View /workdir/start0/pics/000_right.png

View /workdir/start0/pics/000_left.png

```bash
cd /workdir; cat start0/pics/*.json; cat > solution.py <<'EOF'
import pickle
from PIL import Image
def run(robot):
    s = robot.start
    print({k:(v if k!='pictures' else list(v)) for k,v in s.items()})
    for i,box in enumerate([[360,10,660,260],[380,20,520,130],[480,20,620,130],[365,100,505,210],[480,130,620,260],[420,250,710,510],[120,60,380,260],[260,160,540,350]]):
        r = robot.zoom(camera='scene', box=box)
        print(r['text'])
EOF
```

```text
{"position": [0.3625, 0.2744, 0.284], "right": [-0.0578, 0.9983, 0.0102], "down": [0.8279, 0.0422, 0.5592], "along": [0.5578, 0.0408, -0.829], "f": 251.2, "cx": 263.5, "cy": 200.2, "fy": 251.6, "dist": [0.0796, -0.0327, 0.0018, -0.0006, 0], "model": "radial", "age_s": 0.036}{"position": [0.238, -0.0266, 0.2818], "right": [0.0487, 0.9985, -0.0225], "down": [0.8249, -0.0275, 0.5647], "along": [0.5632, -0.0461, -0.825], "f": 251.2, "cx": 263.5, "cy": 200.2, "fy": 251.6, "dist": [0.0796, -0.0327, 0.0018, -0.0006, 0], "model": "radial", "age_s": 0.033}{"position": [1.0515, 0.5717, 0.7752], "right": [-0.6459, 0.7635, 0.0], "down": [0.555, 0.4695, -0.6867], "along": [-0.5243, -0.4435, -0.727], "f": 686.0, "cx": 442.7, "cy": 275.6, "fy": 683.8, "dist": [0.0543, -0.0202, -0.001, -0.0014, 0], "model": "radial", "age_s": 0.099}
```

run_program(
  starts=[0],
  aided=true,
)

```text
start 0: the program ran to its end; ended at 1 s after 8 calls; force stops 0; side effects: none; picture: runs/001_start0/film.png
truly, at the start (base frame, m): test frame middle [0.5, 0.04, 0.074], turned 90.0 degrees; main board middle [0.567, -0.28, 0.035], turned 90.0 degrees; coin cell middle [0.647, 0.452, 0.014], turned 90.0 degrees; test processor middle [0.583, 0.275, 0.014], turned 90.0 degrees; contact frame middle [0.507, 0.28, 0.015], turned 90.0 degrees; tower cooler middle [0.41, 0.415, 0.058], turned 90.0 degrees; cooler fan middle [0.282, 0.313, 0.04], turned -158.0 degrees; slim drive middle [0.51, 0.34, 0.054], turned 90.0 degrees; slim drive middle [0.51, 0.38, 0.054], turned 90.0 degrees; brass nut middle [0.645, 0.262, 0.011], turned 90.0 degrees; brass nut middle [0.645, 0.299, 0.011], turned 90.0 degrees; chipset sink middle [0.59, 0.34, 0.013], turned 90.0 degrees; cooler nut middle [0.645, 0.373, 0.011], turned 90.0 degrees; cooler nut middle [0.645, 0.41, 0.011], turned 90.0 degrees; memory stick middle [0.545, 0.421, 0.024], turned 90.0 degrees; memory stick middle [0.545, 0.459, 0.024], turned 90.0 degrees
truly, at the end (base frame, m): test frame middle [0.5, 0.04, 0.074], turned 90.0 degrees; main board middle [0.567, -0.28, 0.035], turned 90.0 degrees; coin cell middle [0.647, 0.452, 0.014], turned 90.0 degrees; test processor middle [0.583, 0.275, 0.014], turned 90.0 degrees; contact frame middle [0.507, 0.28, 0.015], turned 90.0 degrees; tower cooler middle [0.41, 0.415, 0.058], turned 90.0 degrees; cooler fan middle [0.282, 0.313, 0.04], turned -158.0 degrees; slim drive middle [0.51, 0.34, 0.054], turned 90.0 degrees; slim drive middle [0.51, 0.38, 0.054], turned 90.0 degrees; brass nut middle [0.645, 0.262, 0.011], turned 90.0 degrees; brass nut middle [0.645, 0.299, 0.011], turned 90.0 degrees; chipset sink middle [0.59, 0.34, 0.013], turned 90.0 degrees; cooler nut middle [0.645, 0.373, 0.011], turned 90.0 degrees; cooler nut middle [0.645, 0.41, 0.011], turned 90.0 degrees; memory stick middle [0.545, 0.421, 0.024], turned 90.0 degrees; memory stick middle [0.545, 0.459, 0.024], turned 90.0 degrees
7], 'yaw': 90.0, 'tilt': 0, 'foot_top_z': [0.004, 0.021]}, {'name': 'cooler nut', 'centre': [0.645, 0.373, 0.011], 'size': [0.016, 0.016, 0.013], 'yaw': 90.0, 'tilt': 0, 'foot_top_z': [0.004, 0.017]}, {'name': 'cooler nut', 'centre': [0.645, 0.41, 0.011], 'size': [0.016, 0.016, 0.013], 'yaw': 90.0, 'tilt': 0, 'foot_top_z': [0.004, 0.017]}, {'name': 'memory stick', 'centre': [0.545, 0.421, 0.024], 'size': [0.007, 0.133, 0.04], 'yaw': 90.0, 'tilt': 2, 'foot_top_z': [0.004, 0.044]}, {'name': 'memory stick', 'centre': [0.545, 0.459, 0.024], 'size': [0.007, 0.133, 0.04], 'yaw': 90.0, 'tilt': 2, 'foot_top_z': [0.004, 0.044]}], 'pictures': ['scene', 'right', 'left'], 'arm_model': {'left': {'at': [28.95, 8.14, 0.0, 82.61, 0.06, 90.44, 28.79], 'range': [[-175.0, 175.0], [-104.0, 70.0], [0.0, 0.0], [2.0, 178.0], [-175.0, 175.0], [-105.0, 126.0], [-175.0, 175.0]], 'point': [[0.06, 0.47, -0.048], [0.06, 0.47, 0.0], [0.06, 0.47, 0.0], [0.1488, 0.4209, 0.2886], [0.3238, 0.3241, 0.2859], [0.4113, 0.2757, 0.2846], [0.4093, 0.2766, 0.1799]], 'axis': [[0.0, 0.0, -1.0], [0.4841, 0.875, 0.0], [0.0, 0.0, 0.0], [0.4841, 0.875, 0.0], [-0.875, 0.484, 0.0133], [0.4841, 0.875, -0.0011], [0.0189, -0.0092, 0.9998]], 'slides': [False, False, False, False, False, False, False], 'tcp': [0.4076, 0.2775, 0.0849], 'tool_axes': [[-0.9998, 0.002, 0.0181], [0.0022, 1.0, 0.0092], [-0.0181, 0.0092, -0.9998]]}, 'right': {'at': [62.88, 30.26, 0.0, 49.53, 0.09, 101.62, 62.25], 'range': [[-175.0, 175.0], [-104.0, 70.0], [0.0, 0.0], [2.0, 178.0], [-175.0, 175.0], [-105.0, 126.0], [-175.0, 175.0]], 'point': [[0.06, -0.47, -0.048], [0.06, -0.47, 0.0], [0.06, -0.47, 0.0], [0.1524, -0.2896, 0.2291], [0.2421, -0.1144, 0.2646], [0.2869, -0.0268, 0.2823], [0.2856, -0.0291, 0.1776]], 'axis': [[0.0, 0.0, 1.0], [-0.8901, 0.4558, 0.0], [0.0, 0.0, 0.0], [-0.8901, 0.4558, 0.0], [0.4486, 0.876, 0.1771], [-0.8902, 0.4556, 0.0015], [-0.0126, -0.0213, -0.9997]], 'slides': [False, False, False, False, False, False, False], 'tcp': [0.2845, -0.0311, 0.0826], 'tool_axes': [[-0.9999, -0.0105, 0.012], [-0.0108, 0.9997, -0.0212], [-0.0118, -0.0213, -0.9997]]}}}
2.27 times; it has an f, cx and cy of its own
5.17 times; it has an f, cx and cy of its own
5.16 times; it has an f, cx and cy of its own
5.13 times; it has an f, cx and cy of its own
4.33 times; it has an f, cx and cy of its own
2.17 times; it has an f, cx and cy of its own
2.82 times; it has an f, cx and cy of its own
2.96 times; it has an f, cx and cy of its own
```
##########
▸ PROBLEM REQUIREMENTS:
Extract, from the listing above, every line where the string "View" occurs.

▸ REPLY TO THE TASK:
View /workdir/start0/pics/000_right.png
View /workdir/start0/pics/000_left.png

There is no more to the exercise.